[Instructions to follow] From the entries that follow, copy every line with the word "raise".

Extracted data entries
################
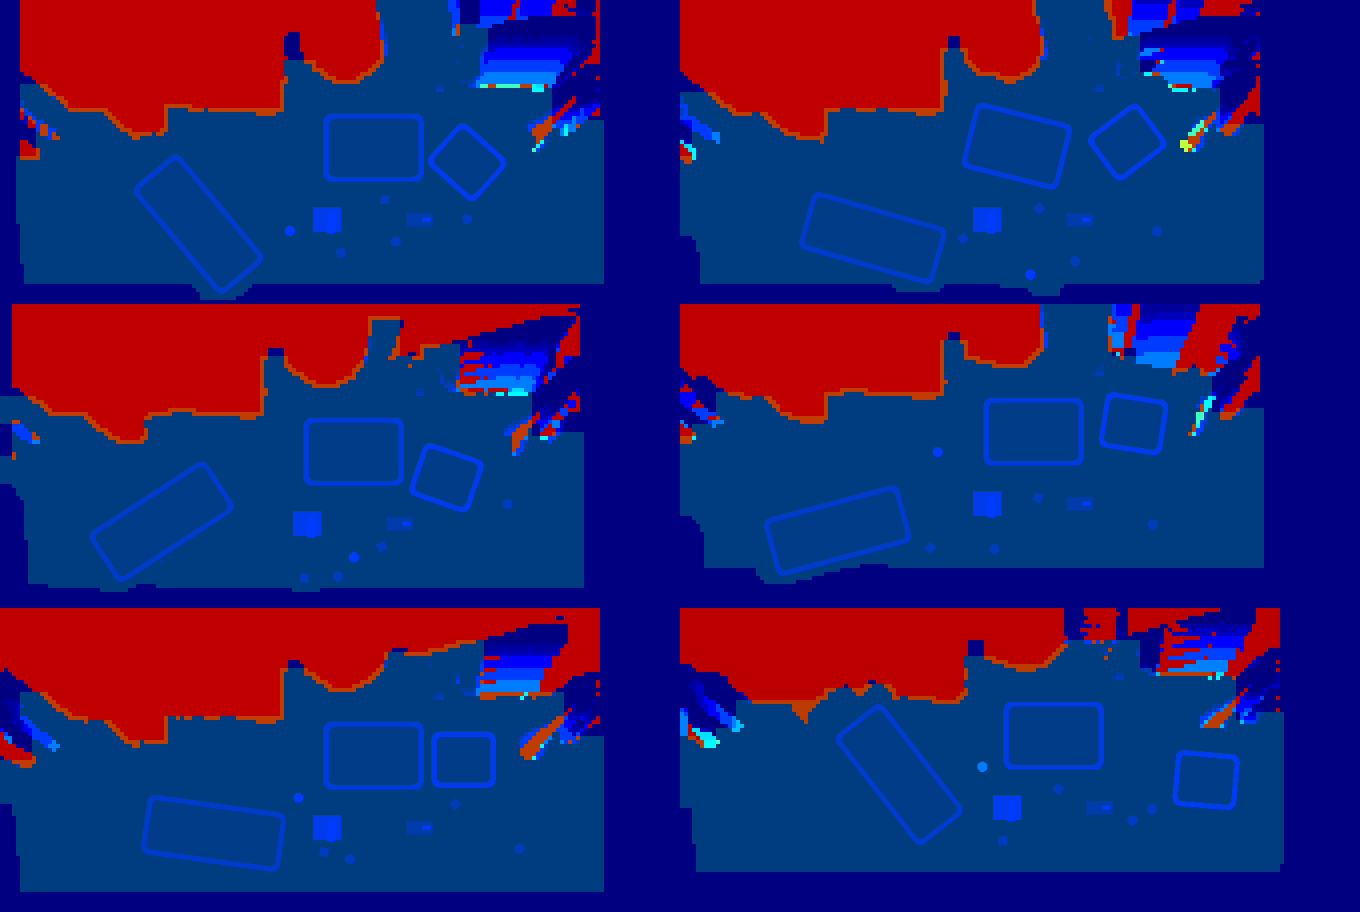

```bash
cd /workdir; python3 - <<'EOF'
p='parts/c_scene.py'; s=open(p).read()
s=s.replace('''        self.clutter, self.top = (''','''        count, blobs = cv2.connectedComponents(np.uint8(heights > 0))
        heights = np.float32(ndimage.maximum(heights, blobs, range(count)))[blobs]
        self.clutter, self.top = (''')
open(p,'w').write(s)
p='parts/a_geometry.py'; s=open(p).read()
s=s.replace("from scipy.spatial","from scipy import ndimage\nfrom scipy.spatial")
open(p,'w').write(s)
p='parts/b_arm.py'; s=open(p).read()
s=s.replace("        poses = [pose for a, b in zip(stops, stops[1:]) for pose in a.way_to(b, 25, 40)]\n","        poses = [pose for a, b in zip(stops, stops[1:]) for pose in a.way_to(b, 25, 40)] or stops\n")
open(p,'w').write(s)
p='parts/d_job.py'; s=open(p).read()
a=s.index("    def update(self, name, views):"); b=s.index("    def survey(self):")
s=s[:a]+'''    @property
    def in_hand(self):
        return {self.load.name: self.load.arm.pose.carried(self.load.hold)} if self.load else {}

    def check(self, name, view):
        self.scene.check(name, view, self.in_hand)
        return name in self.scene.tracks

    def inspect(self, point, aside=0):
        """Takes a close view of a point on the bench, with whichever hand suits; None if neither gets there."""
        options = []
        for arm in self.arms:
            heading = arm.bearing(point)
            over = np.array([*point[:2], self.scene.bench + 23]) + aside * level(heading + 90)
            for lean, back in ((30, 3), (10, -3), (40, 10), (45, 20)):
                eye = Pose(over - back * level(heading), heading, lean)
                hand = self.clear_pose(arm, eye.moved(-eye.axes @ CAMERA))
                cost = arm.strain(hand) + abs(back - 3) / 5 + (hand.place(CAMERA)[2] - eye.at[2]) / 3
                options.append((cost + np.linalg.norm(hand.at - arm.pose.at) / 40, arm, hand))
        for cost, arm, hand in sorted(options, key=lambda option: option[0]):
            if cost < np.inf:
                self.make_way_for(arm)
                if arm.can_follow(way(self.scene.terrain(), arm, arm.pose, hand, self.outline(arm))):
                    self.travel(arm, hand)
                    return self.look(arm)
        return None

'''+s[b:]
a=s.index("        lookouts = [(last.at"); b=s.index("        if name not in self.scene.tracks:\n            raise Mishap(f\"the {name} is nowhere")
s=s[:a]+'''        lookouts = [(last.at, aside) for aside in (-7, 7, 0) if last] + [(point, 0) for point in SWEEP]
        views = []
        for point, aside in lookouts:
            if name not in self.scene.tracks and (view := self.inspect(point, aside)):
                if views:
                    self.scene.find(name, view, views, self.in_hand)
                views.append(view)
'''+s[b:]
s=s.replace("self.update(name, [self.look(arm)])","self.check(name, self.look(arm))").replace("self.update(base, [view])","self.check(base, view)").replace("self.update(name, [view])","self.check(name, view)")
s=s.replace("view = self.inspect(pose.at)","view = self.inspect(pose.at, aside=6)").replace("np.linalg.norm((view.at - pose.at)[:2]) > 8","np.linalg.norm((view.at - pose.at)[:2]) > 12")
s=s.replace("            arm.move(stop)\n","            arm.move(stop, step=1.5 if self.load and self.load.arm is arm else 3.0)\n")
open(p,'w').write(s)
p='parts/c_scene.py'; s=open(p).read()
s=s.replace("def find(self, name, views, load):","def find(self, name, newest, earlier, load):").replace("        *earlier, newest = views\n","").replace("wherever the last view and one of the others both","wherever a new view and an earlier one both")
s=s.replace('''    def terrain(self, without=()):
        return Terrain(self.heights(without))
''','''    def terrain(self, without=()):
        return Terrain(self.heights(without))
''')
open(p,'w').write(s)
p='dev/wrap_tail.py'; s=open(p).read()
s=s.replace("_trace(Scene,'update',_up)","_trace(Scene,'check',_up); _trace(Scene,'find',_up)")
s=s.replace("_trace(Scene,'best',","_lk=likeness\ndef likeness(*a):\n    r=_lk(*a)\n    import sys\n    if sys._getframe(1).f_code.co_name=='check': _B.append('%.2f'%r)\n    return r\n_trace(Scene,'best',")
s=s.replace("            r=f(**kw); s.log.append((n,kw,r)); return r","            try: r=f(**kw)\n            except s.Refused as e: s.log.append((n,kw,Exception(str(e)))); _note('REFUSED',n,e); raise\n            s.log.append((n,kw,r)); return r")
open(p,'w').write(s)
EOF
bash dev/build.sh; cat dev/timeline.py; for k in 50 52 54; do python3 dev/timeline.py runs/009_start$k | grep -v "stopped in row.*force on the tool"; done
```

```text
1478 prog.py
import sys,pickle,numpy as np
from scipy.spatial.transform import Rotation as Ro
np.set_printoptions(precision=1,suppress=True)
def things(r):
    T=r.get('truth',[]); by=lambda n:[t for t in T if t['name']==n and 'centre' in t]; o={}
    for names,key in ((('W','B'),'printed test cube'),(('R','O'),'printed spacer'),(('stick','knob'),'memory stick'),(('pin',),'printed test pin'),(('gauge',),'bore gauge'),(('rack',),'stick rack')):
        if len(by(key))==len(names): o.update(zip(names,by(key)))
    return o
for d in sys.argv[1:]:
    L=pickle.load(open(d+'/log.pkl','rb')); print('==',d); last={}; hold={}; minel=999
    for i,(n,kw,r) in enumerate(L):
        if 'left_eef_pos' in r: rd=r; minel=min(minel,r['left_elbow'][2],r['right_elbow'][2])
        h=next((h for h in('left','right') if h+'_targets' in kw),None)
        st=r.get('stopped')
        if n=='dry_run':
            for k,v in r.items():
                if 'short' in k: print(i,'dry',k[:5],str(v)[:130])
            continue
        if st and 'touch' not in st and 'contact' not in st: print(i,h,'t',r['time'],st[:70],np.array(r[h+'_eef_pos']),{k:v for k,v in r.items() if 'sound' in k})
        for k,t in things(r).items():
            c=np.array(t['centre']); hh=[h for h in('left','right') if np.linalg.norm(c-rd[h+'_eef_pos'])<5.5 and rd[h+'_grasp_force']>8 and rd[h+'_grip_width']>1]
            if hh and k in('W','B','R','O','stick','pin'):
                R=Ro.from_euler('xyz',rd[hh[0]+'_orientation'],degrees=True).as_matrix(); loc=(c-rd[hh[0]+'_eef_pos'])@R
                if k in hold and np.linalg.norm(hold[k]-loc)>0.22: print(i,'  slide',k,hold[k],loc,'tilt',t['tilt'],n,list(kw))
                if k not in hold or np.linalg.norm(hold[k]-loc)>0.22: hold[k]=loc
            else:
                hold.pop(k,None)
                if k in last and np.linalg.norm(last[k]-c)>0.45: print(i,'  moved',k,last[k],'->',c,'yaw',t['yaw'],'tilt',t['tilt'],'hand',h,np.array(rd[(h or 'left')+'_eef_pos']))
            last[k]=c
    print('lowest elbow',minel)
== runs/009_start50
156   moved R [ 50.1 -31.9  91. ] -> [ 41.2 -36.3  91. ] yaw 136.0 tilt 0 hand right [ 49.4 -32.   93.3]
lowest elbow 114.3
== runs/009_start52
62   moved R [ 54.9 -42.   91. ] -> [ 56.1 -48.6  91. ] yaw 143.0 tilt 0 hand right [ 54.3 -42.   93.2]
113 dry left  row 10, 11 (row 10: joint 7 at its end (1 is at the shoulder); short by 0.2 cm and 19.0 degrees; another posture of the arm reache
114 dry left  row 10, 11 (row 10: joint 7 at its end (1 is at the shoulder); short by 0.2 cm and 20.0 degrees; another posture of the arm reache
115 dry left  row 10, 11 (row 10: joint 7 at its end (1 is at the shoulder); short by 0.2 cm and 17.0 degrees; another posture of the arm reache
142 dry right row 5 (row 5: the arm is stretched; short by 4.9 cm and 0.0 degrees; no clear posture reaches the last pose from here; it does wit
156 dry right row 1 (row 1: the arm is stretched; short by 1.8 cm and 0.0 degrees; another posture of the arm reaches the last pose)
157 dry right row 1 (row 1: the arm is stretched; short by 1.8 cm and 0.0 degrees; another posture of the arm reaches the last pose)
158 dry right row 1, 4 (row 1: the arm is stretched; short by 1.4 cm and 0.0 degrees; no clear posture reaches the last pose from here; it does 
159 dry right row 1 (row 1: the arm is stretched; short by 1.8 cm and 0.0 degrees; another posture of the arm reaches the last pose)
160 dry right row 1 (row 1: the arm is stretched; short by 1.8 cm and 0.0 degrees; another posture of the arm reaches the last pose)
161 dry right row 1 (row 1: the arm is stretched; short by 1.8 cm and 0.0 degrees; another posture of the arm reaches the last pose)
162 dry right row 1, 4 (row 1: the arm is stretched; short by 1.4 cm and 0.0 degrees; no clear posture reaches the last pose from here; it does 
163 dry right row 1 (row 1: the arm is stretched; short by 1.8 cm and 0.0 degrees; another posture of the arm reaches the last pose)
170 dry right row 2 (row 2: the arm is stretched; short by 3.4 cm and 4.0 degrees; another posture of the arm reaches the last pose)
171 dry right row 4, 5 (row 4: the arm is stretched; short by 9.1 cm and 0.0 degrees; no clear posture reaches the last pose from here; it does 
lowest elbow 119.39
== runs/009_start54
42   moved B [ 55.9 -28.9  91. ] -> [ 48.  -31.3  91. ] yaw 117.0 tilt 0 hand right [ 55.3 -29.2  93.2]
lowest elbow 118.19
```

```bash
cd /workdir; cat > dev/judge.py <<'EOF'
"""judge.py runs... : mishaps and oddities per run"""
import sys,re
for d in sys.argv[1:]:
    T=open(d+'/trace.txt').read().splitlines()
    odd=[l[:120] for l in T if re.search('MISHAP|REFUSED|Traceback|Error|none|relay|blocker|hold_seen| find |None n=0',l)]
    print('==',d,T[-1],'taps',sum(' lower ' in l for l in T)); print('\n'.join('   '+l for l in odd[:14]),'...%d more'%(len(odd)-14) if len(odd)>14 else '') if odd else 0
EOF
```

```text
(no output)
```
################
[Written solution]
a=s.index("        lookouts = [(last.at"); b=s.index("        if name not in self.scene.tracks:\n            raise Mishap(f\"the {name} is nowhere")
s=s.replace("            r=f(**kw); s.log.append((n,kw,r)); return r","            try: r=f(**kw)\n            except s.Refused as e: s.log.append((n,kw,Exception(str(e)))); _note('REFUSED',n,e); raise\n            s.log.append((n,kw,r)); return r")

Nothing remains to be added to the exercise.